В первых рядах весело переглядывались. Юлия Егоровна незаметно нашла руку мужа. Маша сочувственно смотрела на молодую пару, понимая, что им не так-то уж легко приходится. Но зал был доволен: смеяться доводилось весь вечер — смешил и автор, и актеры, и многие несуразности домашнего спектакля, — маленькая доза драматизма казалась вполне уместной. Харитина строже других смотрела спектакль, отвечала улыбкой не на слова актеров, а на заразительный смех соседей и была особенно довольна этой неожиданно возникшей чувствительностью. Один Мровинский недоумевал, но мичман Попов шепнул ему что-то на ухо, и вскоре инженер вместе с другими горячо вызывал Пастухова, заглушая звон колокольчика, который оповещал о том, что Иван Александрович Хлестаков навсегда укатил из дома Сквозник-Дмухановского.

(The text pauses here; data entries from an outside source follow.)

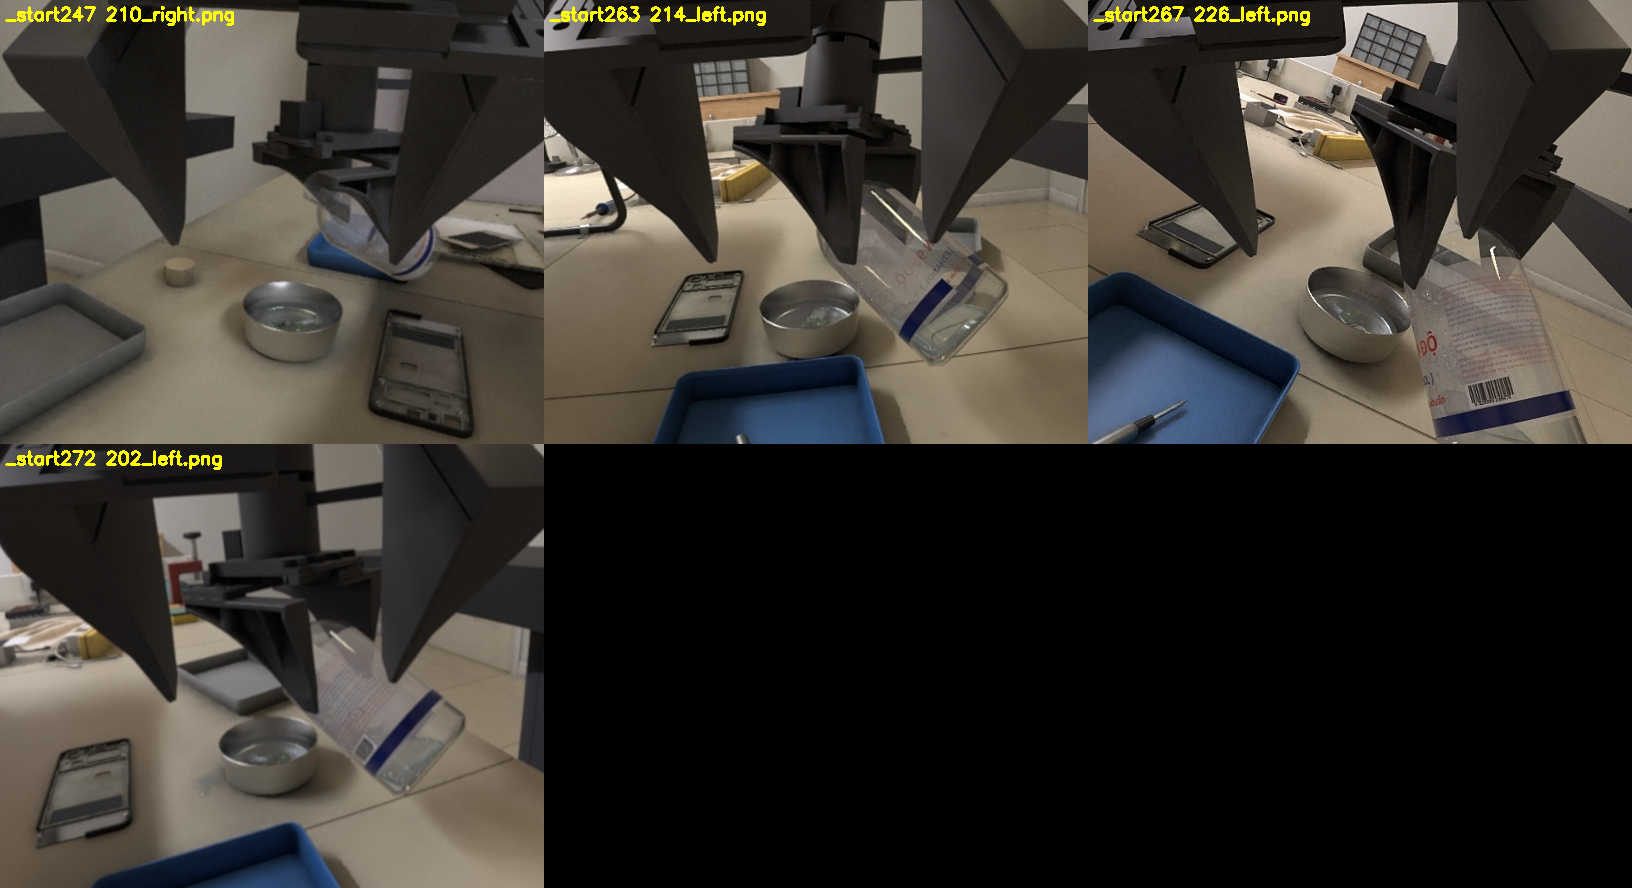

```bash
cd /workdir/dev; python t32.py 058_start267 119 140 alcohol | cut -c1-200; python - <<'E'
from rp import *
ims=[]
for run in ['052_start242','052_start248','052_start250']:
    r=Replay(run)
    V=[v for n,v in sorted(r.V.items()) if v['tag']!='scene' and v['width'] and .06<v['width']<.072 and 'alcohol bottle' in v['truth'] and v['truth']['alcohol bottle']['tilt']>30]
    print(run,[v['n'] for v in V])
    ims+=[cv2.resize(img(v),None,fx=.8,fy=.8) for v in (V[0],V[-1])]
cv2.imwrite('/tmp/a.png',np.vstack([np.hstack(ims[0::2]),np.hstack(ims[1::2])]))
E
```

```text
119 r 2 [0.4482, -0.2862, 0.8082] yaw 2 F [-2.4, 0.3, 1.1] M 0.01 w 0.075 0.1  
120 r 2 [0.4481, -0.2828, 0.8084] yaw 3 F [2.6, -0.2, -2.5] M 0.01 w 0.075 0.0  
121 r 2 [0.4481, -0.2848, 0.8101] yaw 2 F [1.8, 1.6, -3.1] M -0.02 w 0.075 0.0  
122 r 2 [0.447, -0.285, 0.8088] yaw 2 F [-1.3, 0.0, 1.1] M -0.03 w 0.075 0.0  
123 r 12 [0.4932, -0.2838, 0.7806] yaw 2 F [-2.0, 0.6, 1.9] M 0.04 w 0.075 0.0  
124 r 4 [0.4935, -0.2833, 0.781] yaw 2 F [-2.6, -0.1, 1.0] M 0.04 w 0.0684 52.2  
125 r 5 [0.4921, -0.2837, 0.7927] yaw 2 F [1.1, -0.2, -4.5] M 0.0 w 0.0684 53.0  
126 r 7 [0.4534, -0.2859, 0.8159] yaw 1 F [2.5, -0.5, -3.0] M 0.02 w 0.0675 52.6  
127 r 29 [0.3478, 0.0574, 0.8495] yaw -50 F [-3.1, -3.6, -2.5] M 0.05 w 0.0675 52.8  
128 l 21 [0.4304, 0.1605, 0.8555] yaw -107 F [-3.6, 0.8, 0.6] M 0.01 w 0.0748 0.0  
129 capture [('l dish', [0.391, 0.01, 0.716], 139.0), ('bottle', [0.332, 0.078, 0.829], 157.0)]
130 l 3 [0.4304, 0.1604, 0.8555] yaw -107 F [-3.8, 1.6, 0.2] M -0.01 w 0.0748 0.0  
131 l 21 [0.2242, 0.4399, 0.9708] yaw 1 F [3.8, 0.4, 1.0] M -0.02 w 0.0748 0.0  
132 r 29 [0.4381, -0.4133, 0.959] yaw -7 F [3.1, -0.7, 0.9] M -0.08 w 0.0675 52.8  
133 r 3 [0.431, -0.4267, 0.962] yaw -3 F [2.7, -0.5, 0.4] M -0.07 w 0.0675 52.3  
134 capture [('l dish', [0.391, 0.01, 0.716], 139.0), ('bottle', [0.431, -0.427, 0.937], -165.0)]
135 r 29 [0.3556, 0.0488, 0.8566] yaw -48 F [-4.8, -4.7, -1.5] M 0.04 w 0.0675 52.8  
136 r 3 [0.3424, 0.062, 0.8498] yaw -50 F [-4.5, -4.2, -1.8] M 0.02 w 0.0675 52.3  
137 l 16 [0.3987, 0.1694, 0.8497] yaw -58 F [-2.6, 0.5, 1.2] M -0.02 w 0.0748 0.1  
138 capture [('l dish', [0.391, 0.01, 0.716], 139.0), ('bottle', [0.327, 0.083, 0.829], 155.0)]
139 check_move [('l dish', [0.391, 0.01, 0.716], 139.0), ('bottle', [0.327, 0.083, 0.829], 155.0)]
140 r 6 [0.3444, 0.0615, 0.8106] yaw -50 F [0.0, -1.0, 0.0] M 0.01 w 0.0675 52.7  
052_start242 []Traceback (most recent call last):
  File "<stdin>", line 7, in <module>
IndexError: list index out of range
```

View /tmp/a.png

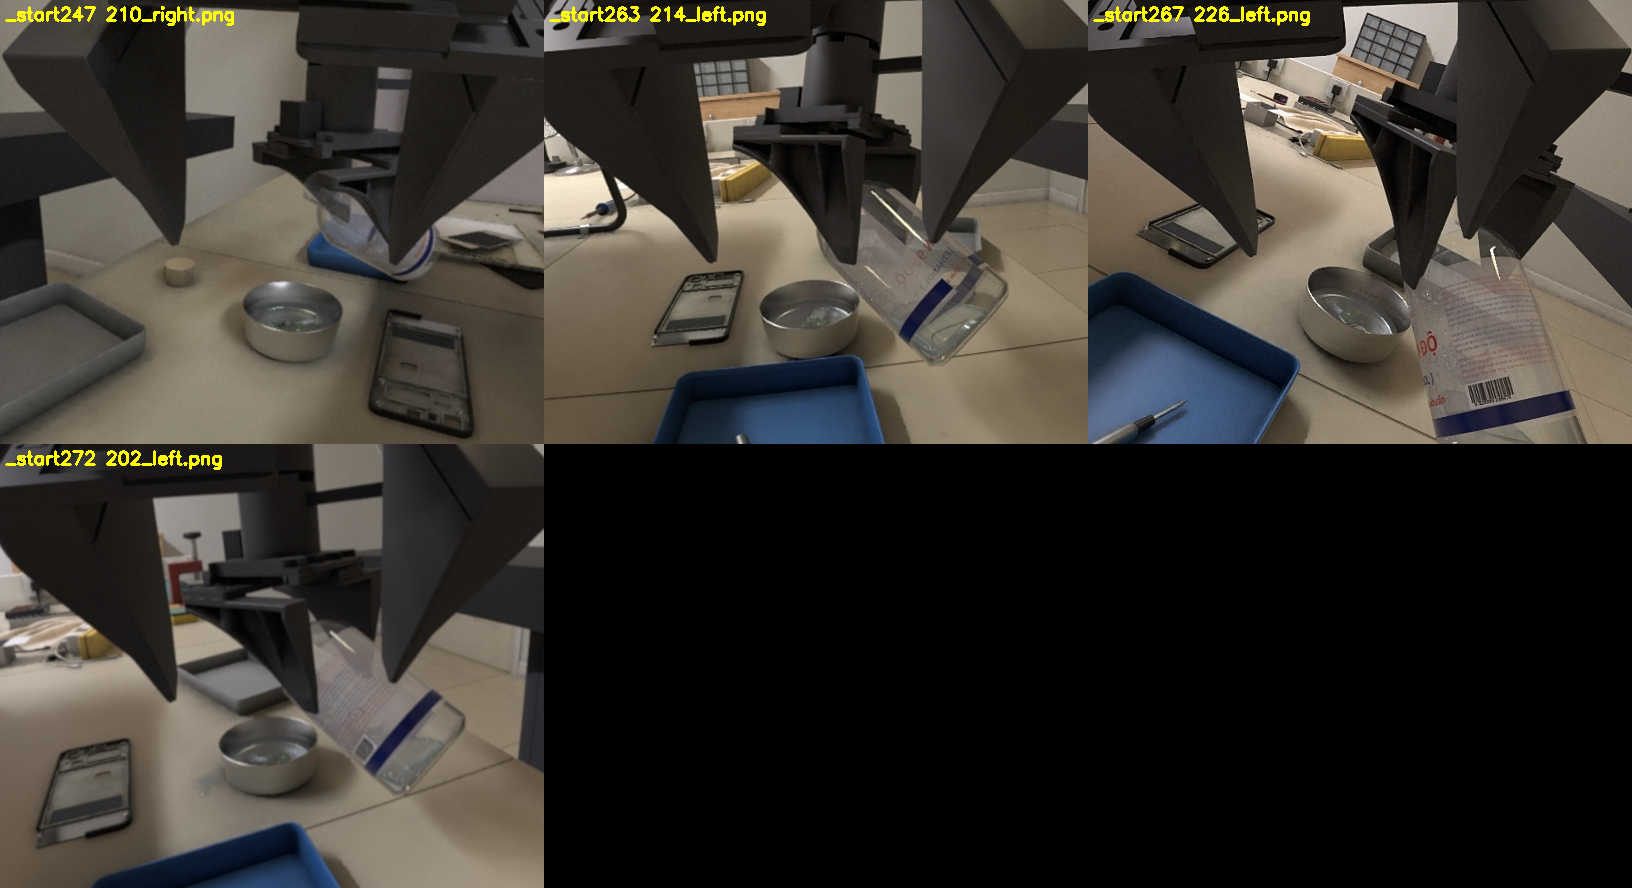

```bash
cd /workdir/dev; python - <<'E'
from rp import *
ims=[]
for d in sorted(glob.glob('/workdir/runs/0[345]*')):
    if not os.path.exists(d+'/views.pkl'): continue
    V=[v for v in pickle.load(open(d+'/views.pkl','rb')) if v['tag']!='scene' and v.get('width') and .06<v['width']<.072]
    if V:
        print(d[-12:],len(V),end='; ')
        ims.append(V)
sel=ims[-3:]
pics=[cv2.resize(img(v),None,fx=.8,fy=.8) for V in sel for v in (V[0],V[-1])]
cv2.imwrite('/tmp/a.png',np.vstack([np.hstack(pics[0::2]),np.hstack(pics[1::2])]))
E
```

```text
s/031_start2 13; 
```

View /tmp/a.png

Хлестаков укатил на лучшей тройке и с предписанием почтмейстера в кармане, а Пастухов снял с лица румяна, переоделся и ждал Настеньку у крыльца, прижимаясь к стене, чтобы не быть замеченным кем-нибудь из сослуживцев.
— Я провожу вас, Настенька, — сказал он.
Девушка протянула ему руку. От руки Настеньки знакомое тепло разошлось по всему телу Пастухова, примиряя его с жизнью и удерживая готовые сорваться слова упрека.
Наконец Пастухов спросил:
— Почему вы так переменились ко мне?
— Не нужно об этом, — попросила Настя.
— Отчего же не нужно! — Мичман остановился. — Это выше моих сил молчать, видеть, что вы пренебрегаете мною, любить вас…
— Молчите!
Пастухов испугался силы и боли, с какой было брошено это слово. Настя вырвала руку и заговорила поспешно, будто опасаясь, что Пастухов не даст ей договорить:
— Не мучьте меня, Константин Николаевич! Вы добрый, хороший, — зачем же вам мои слезы, мое горе? Я давно вижу: мы не пара… Нет, нет, не пара, что бы ни говорили вы, Маша и все люди… Хотела сказать вам, открыться и все боялась. Не хватало решимости своими руками разбить счастье, может быть единственное счастье всей жизни…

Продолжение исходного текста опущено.